Unitedhealth Aktie: Vorzeichen ungünstig!
UnitedHealth stellt sich auf ein schwierigeres Jahr ein. Der Konzern rechnet 2026 erstmals seit über einem Jahrzehnt mit sinkenden Erlösen – und bleibt zugleich mit Kostendruck im wichtigen Medicare-Advantage-Geschäft konfrontiert. Wie stark belasten die Prognose und die staatlich beeinflussten Rahmenbedingungen das laufende Jahr?
Wichtige Punkte auf einen Blick:
- 2026-Umsatzprognose: über 439 Mrd. US-Dollar (laut Unternehmen -2% zum Vorjahr)
- Analystenerwartung laut CNBC: 454,6 Mrd. US-Dollar
- 2026 bereinigtes Ergebnis je Aktie (Adjusted EPS): über 17,75 US-Dollar
- 2026 Medical Benefit Ratio (MBR): 88,8% (2025: 89,1%)
Q4-Zahlen: Knapp vorbei an den Umsatzerwartungen
Im vierten Quartal 2025 lag das bereinigte Ergebnis je Aktie bei 2,11 US-Dollar und damit minimal über dem von CNBC genannten Analystenkonsens von 2,10 US-Dollar. Beim Umsatz verfehlte UnitedHealth jedoch die Erwartungen: 113,2 Mrd. US-Dollar standen 113,82 Mrd. US-Dollar (Konsens) gegenüber.
Auffällig ist der starke Einbruch beim GAAP-Nettoergebnis: Im Quartal blieben unter dem Strich nur 10 Mio. US-Dollar, nach 5,54 Mrd. US-Dollar im Vorjahresquartal. Als Gründe nennt das Unternehmen Restrukturierungsaufwendungen, Veräußerungen von Geschäftsbereichen sowie weiterlaufende Kosten im Zusammenhang mit dem Cyberangriff auf Change Healthcare.
Auf Jahressicht meldete UnitedHealth für 2025 447,6 Mrd. US-Dollar Umsatz (laut Unternehmen +12%), GAAP-Gewinn je Aktie von 13,23 US-Dollar, bereinigtes EPS von 16,35 US-Dollar und einen operativen Cashflow von 19,7 Mrd. US-Dollar.
2026-Prognose: Drei konkrete Treiber für den Umsatzrückgang
Die 2026er-Guidance fiel deutlich schwächer aus als vom Markt erwartet. UnitedHealth stellt mehr als 439 Mrd. US-Dollar Umsatz in Aussicht – das entspricht laut Unternehmen einem Rückgang um 2% und liegt zugleich klar unter den von CNBC genannten 454,6 Mrd. US-Dollar Analystenerwartung.
Finanzchef Wayne DeVeydt führt den erwarteten Umsatzrückgang auf drei Faktoren zurück:
- Desinvestitionen: Rückzug aus Geschäften im Vereinigten Königreich und in Südamerika
- Mitgliederrückgang: ein Minus von mehr als 3 Mio. US-Mitgliedern
- Umstellung bei Medicare-Codierung: letztes Jahr der V28-Implementierung mit einem Umsatz-Effekt von 6 Mrd. US-Dollar
Medicare Advantage: Flache Raten, hohe Kosten – leichte Entspannung bei der MBR
Zusätzlicher Druck kommt von der Politik: Die US-Behörde Centers for Medicare & Medicaid Services (CMS) schlug für 2027 nahezu unveränderte Vergütungssätze für Medicare-Advantage-Pläne vor. Diese Sätze wirken direkt auf Prämien und Leistungsumfang – und damit auf die Kalkulation der Versicherer.
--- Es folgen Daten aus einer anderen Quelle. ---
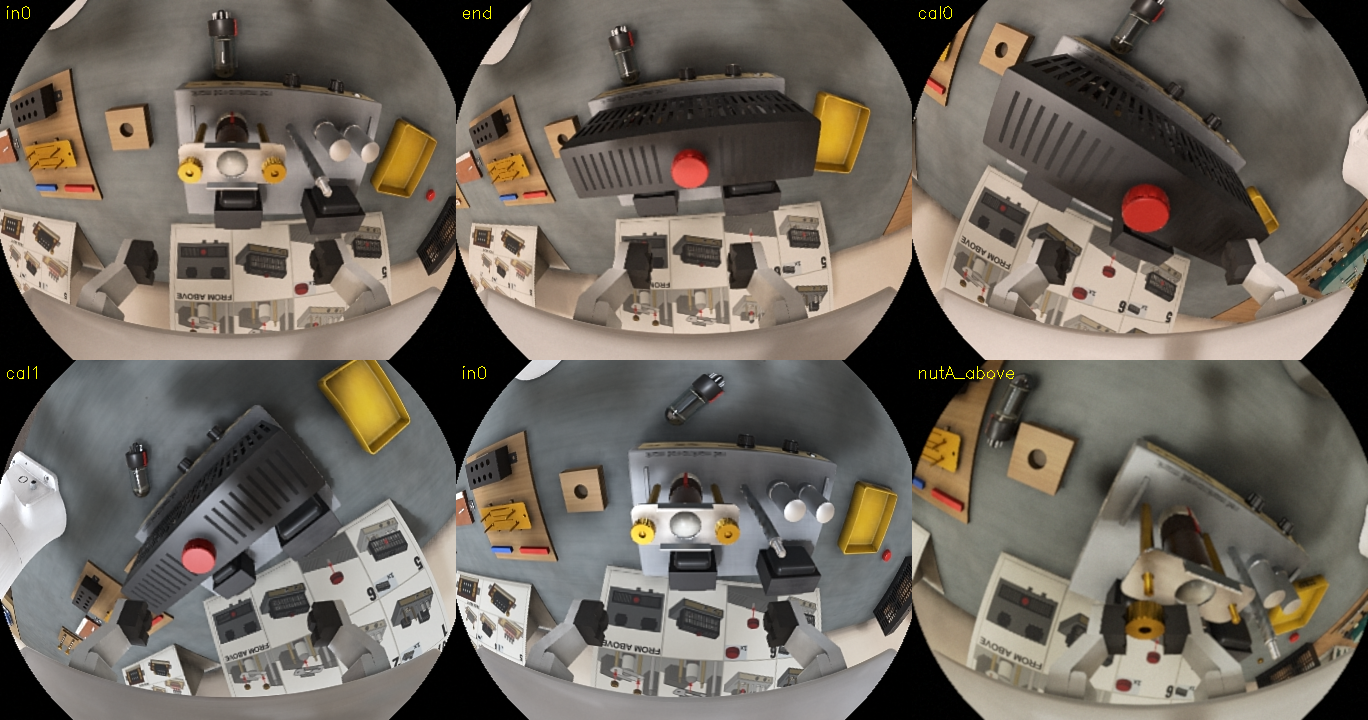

Gleichzeitig bleiben die medizinischen Kosten im Medicare-Advantage-Bestand erhöht, weil ältere Patienten weiterhin Eingriffe nachholen, die während der Pandemie verschoben wurden. Für 2026 erwartet UnitedHealth eine Medical Benefit Ratio von 88,8%, nach 89,1% in 2025 – also eine kleine Verbesserung.
Im Ausblick peilt UnitedHealth laut Mitteilung von vergangener Woche (datiert auf den 27. Januar) bereinigtes EPS von über 17,75 US-Dollar sowie ein operatives Ergebnis von über 24,0 Mrd. US-Dollar an. Entscheidend wird sein, ob die geplanten Portfolioanpassungen und die Effekte aus der Codierungsumstellung den Umsatzrückgang zwar erklären, aber nicht weiter in die Ergebnisqualität durchschlagen.